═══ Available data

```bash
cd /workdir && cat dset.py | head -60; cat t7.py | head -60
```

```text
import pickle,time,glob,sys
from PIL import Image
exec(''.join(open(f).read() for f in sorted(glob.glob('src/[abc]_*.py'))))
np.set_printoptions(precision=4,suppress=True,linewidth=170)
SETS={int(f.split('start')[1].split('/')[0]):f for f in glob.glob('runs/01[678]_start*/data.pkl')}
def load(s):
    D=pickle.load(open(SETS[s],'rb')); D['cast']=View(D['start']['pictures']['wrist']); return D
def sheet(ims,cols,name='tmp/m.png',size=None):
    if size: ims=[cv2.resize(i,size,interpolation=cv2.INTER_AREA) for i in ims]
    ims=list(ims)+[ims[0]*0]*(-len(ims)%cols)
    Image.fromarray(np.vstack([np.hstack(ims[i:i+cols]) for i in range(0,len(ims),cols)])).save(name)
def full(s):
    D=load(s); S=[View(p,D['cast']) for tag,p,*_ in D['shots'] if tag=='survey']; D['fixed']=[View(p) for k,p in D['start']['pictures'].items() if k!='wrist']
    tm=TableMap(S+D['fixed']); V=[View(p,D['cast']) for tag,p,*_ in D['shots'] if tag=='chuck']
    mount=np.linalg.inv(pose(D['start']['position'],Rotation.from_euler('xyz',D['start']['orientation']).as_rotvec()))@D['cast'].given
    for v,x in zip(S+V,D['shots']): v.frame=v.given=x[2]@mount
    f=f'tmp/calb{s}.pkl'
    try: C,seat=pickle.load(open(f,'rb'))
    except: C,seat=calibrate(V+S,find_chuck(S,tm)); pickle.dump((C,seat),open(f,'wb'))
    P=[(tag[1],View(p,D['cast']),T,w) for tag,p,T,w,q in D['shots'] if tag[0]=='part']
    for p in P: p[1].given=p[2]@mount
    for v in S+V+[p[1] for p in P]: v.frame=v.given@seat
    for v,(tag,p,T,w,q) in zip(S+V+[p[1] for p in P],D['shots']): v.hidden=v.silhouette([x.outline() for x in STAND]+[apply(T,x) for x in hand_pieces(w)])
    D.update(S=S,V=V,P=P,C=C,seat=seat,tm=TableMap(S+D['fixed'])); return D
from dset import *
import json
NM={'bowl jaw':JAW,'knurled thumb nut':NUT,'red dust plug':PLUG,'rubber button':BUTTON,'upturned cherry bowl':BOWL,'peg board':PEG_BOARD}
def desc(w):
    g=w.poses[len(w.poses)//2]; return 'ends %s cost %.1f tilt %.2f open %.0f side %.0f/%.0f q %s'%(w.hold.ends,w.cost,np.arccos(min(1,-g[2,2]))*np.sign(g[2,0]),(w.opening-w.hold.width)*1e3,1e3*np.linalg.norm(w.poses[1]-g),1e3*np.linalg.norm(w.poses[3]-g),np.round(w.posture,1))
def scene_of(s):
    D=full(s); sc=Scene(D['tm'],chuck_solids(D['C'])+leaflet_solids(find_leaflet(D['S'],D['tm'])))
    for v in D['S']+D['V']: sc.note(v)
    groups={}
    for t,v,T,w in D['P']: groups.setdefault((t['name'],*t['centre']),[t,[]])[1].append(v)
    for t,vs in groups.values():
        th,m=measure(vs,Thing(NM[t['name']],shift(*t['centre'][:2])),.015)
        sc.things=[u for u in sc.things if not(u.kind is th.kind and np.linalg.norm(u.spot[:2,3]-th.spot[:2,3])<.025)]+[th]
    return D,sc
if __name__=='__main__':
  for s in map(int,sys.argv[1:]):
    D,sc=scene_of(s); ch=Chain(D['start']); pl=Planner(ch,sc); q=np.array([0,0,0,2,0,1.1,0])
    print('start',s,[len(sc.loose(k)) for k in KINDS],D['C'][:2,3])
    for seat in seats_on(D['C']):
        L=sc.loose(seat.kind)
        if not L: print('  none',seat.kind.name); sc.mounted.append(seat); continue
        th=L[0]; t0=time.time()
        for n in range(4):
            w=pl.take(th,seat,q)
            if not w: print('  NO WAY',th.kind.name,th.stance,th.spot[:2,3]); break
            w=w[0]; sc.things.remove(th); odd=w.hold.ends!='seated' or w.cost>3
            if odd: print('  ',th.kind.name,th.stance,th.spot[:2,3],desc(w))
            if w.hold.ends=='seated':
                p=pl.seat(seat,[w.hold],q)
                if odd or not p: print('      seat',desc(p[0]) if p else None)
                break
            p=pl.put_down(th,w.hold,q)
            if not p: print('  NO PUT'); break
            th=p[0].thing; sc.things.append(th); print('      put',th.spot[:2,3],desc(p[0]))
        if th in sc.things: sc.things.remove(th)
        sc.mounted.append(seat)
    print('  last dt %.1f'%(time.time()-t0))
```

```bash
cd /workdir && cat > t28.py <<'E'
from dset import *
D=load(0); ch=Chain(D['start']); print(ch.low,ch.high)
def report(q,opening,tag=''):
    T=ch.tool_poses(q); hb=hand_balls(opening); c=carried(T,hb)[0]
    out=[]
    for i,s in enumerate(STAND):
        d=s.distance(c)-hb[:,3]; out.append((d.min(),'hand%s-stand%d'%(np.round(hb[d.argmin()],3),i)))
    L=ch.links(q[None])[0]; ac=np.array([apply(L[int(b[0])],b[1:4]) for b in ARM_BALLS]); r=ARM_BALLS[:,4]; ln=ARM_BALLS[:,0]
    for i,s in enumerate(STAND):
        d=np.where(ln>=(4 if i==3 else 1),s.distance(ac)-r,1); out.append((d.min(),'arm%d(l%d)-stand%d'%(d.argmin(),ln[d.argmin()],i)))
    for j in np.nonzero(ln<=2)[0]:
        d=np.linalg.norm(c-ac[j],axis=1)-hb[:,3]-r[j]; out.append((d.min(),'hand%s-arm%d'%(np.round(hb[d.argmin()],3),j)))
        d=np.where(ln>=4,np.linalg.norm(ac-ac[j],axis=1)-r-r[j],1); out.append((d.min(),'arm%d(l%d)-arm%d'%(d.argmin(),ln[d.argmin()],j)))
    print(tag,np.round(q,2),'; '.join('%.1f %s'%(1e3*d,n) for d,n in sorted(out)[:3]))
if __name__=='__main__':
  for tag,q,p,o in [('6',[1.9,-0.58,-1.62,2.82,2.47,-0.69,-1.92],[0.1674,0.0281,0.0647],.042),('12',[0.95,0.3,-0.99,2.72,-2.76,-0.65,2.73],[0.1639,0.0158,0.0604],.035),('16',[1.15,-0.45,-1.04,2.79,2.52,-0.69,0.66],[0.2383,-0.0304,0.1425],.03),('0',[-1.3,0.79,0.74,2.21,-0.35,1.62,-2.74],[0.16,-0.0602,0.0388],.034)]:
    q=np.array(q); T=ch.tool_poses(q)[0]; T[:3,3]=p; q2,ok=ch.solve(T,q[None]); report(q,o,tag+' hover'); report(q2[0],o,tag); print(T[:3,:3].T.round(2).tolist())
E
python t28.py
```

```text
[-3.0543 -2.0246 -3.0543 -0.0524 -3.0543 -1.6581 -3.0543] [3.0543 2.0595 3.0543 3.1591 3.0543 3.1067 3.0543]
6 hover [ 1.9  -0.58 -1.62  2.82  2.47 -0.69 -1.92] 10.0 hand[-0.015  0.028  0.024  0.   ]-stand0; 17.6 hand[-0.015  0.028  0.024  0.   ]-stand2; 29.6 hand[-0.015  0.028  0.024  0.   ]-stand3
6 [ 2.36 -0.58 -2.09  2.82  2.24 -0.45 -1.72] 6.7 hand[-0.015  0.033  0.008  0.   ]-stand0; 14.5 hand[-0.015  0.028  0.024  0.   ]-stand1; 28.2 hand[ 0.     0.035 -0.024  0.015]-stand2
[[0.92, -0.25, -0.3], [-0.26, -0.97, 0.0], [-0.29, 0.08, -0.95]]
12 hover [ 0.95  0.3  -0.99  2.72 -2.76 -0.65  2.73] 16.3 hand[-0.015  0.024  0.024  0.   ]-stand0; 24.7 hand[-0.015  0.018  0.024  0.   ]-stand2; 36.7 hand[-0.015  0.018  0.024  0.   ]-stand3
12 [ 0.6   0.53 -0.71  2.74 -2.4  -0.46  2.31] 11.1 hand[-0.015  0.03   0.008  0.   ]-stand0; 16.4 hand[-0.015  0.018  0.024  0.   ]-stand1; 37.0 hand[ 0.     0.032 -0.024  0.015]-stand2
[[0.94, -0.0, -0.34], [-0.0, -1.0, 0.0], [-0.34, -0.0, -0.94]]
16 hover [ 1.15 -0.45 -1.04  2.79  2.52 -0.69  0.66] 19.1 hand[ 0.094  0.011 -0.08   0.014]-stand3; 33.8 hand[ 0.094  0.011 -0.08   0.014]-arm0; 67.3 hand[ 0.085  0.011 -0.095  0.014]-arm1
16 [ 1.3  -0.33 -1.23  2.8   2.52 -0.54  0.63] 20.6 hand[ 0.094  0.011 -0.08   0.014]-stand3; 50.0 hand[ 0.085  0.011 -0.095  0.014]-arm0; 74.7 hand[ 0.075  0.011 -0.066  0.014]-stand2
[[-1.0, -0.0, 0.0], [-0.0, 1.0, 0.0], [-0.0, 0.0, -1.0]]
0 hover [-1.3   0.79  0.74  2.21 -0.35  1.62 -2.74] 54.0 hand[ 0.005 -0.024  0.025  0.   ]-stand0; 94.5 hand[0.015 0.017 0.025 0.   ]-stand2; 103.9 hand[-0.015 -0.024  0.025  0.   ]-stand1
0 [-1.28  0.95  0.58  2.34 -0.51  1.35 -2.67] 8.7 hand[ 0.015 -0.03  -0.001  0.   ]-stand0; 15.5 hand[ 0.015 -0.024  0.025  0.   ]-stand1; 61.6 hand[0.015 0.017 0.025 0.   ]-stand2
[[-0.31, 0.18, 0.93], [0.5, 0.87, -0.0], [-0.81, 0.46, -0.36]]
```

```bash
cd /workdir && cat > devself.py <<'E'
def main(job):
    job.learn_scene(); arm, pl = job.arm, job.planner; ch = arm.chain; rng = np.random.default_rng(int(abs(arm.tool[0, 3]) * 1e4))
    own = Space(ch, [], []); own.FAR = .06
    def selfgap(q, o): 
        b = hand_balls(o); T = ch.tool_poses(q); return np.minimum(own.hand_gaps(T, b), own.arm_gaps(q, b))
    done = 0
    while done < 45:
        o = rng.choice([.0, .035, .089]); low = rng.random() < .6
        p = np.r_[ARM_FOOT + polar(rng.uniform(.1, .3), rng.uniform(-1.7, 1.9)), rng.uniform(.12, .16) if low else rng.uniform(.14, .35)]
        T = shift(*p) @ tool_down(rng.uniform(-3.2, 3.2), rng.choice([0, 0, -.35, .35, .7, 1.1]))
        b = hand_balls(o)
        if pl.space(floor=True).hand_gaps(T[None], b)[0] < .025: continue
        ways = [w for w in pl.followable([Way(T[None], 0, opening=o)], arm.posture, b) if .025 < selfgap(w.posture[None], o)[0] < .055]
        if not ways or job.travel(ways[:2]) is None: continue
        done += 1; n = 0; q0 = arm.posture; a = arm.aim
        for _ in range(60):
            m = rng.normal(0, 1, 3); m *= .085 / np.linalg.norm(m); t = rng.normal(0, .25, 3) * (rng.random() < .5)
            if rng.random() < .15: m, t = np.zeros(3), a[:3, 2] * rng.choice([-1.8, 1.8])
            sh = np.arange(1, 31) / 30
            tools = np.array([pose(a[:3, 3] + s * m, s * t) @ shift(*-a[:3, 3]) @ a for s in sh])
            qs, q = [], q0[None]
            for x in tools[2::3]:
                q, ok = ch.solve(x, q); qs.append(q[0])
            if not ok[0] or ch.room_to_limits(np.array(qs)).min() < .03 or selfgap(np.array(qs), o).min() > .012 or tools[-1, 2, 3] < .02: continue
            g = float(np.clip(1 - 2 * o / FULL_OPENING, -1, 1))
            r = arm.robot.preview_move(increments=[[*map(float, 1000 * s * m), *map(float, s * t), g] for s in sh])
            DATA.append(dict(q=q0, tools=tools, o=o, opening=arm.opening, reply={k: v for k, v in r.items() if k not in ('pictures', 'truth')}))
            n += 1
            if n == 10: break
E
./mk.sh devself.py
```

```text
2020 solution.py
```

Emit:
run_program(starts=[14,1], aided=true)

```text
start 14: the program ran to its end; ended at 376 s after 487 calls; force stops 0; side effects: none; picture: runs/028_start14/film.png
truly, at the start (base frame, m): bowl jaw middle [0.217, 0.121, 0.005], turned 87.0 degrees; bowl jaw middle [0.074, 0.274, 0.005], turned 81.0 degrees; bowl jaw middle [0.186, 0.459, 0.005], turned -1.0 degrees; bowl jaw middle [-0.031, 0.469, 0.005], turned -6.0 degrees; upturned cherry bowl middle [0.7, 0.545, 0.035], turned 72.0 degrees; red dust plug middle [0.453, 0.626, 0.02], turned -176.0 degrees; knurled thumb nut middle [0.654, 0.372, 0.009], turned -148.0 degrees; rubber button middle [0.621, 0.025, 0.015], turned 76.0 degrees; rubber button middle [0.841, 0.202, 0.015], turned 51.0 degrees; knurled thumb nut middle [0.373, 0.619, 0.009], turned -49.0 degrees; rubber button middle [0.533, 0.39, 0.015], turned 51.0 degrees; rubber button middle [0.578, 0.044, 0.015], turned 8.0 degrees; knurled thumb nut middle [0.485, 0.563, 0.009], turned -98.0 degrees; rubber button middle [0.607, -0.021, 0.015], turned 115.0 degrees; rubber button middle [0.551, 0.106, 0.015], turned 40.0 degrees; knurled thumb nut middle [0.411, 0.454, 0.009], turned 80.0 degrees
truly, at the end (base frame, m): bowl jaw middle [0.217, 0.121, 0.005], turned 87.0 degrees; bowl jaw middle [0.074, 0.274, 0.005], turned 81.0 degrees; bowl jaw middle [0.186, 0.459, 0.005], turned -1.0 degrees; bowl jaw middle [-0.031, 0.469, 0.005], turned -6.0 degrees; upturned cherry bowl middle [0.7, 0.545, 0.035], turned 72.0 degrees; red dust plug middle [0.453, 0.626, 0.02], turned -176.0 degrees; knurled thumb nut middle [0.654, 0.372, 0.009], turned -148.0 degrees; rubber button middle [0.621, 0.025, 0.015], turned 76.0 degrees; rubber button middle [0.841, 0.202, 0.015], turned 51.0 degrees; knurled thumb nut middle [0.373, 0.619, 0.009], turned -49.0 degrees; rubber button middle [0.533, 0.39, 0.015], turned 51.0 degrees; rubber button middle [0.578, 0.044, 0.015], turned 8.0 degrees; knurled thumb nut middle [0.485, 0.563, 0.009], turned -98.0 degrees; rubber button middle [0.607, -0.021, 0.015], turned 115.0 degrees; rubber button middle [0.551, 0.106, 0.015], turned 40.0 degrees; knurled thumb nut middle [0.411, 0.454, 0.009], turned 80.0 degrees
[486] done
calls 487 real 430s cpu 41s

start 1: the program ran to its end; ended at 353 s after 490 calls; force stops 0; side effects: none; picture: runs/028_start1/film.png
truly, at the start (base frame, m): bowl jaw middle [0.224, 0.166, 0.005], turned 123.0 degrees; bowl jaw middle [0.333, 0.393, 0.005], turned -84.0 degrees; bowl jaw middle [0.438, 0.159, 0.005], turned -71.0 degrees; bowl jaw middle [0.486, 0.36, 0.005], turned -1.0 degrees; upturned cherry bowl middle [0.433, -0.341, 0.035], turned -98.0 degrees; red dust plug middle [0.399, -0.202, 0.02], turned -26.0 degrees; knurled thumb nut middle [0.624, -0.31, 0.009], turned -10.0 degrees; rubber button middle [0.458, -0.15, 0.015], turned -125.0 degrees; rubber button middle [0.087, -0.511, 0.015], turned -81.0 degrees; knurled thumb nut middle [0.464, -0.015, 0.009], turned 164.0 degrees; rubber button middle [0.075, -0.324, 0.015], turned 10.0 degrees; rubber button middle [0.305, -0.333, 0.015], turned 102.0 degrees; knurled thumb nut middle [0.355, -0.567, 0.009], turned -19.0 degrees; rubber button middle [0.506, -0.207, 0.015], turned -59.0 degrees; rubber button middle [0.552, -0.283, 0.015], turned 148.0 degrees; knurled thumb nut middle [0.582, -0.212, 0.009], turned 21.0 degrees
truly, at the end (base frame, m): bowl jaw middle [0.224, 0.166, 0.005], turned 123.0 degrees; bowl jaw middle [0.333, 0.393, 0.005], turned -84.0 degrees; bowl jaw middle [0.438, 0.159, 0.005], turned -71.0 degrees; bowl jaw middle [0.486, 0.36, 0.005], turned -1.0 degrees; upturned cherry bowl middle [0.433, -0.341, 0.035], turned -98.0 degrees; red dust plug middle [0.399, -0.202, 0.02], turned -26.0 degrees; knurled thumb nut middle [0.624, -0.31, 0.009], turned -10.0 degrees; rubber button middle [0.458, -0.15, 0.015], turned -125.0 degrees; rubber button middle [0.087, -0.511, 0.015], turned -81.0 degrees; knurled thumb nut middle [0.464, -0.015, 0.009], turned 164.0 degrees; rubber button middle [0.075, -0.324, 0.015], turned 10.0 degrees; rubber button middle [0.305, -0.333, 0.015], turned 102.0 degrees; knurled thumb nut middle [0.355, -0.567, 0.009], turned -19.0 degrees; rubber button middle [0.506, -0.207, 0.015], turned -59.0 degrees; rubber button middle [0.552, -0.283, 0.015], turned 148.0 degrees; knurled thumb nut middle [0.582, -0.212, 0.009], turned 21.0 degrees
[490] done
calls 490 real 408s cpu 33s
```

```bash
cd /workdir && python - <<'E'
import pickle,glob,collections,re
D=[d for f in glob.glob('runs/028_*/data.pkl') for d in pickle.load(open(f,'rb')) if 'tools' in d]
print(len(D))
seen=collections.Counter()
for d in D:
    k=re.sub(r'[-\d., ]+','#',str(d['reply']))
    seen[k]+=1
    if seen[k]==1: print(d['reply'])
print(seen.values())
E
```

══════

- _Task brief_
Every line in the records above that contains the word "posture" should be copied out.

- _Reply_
    g=w.poses[len(w.poses)//2]; return 'ends %s cost %.1f tilt %.2f open %.0f side %.0f/%.0f q %s'%(w.hold.ends,w.cost,np.arccos(min(1,-g[2,2]))*np.sign(g[2,0]),(w.opening-w.hold.width)*1e3,1e3*np.linalg.norm(w.poses[1]-g),1e3*np.linalg.norm(w.poses[3]-g),np.round(w.posture,1))
        ways = [w for w in pl.followable([Way(T[None], 0, opening=o)], arm.posture, b) if .025 < selfgap(w.posture[None], o)[0] < .055]
        done += 1; n = 0; q0 = arm.posture; a = arm.aim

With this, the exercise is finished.